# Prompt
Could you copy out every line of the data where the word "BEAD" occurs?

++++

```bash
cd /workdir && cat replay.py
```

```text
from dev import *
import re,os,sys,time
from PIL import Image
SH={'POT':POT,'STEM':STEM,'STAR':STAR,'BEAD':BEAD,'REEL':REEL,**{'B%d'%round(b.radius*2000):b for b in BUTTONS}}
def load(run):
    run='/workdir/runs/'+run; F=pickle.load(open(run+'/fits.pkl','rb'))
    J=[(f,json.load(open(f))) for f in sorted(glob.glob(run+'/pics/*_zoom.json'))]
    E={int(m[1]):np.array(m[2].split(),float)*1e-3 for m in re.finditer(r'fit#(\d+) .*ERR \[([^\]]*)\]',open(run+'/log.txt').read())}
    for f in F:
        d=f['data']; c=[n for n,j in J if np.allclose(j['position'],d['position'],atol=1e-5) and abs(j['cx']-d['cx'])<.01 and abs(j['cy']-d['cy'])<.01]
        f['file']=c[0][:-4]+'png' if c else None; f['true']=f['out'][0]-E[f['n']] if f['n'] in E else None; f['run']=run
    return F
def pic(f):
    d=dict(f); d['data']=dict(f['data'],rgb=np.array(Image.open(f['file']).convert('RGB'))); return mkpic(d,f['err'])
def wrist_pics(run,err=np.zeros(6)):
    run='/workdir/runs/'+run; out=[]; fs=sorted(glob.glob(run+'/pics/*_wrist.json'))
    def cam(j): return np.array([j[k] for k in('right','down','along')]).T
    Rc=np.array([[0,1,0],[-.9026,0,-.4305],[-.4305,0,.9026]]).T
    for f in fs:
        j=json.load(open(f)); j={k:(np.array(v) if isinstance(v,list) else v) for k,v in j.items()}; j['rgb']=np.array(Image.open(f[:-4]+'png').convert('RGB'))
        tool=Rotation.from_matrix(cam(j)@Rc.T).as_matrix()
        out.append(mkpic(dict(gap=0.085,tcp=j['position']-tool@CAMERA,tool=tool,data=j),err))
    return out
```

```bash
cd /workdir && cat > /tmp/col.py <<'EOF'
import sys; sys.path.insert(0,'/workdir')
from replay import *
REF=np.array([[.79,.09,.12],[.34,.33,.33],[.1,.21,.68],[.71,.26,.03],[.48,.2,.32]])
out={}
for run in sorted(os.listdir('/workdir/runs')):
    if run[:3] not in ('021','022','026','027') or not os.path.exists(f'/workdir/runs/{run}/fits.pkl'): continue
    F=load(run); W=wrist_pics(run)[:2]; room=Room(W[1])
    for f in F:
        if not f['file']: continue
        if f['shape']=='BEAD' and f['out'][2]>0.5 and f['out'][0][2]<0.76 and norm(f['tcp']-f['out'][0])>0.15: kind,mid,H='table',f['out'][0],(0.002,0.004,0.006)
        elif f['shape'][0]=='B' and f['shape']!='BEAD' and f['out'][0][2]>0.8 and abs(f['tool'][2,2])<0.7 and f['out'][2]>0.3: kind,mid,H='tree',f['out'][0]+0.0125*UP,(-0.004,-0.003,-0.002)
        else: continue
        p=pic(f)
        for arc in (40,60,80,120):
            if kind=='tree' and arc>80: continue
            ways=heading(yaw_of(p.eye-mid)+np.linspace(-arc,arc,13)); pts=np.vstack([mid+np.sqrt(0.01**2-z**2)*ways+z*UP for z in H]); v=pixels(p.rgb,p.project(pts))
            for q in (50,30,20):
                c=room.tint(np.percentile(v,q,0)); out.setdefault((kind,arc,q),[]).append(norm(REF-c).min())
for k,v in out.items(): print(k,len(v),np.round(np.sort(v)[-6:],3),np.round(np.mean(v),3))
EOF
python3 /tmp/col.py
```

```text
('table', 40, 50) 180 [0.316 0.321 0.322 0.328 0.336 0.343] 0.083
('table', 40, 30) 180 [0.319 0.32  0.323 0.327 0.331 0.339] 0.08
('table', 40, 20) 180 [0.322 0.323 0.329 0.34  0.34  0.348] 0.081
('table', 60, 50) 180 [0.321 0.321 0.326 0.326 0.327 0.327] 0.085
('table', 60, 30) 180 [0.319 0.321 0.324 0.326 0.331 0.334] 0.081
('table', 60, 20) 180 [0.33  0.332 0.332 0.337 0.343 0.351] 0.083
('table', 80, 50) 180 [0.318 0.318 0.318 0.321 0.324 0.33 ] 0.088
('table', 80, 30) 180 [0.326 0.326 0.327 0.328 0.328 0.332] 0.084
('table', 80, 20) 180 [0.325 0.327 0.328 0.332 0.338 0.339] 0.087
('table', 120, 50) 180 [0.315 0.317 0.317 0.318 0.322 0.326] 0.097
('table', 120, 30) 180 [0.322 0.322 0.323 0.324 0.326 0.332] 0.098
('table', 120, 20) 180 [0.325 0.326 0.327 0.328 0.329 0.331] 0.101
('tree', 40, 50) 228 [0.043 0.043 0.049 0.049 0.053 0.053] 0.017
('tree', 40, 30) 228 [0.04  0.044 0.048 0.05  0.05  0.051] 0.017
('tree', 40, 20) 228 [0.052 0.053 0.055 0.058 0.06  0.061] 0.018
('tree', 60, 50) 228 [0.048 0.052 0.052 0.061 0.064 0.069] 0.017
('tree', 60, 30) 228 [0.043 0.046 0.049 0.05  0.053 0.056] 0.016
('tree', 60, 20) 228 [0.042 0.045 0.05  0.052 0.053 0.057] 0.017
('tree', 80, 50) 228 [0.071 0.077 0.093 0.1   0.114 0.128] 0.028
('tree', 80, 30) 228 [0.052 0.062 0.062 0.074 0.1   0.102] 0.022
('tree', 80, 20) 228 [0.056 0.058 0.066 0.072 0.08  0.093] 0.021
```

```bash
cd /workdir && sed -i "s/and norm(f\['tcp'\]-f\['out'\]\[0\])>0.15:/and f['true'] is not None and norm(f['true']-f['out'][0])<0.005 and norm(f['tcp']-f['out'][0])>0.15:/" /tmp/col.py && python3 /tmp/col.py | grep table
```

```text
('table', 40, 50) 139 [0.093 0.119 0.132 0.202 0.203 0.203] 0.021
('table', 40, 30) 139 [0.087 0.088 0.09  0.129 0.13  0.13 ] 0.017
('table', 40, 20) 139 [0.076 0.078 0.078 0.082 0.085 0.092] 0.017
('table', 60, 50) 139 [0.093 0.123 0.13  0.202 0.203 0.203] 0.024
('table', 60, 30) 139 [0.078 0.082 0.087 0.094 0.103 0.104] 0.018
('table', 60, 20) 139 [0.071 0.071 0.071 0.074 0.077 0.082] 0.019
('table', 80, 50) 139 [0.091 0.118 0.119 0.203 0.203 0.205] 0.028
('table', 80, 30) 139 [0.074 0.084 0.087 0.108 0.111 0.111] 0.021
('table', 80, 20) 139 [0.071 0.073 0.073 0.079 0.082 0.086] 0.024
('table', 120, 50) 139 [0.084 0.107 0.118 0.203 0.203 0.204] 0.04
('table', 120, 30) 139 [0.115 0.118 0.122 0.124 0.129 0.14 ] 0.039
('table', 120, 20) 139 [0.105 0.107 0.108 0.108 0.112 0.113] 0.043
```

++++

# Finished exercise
SH={'POT':POT,'STEM':STEM,'STAR':STAR,'BEAD':BEAD,'REEL':REEL,**{'B%d'%round(b.radius*2000):b for b in BUTTONS}}
        if f['shape']=='BEAD' and f['out'][2]>0.5 and f['out'][0][2]<0.76 and norm(f['tcp']-f['out'][0])>0.15: kind,mid,H='table',f['out'][0],(0.002,0.004,0.006)
        elif f['shape'][0]=='B' and f['shape']!='BEAD' and f['out'][0][2]>0.8 and abs(f['tool'][2,2])<0.7 and f['out'][2]>0.3: kind,mid,H='tree',f['out'][0]+0.0125*UP,(-0.004,-0.003,-0.002)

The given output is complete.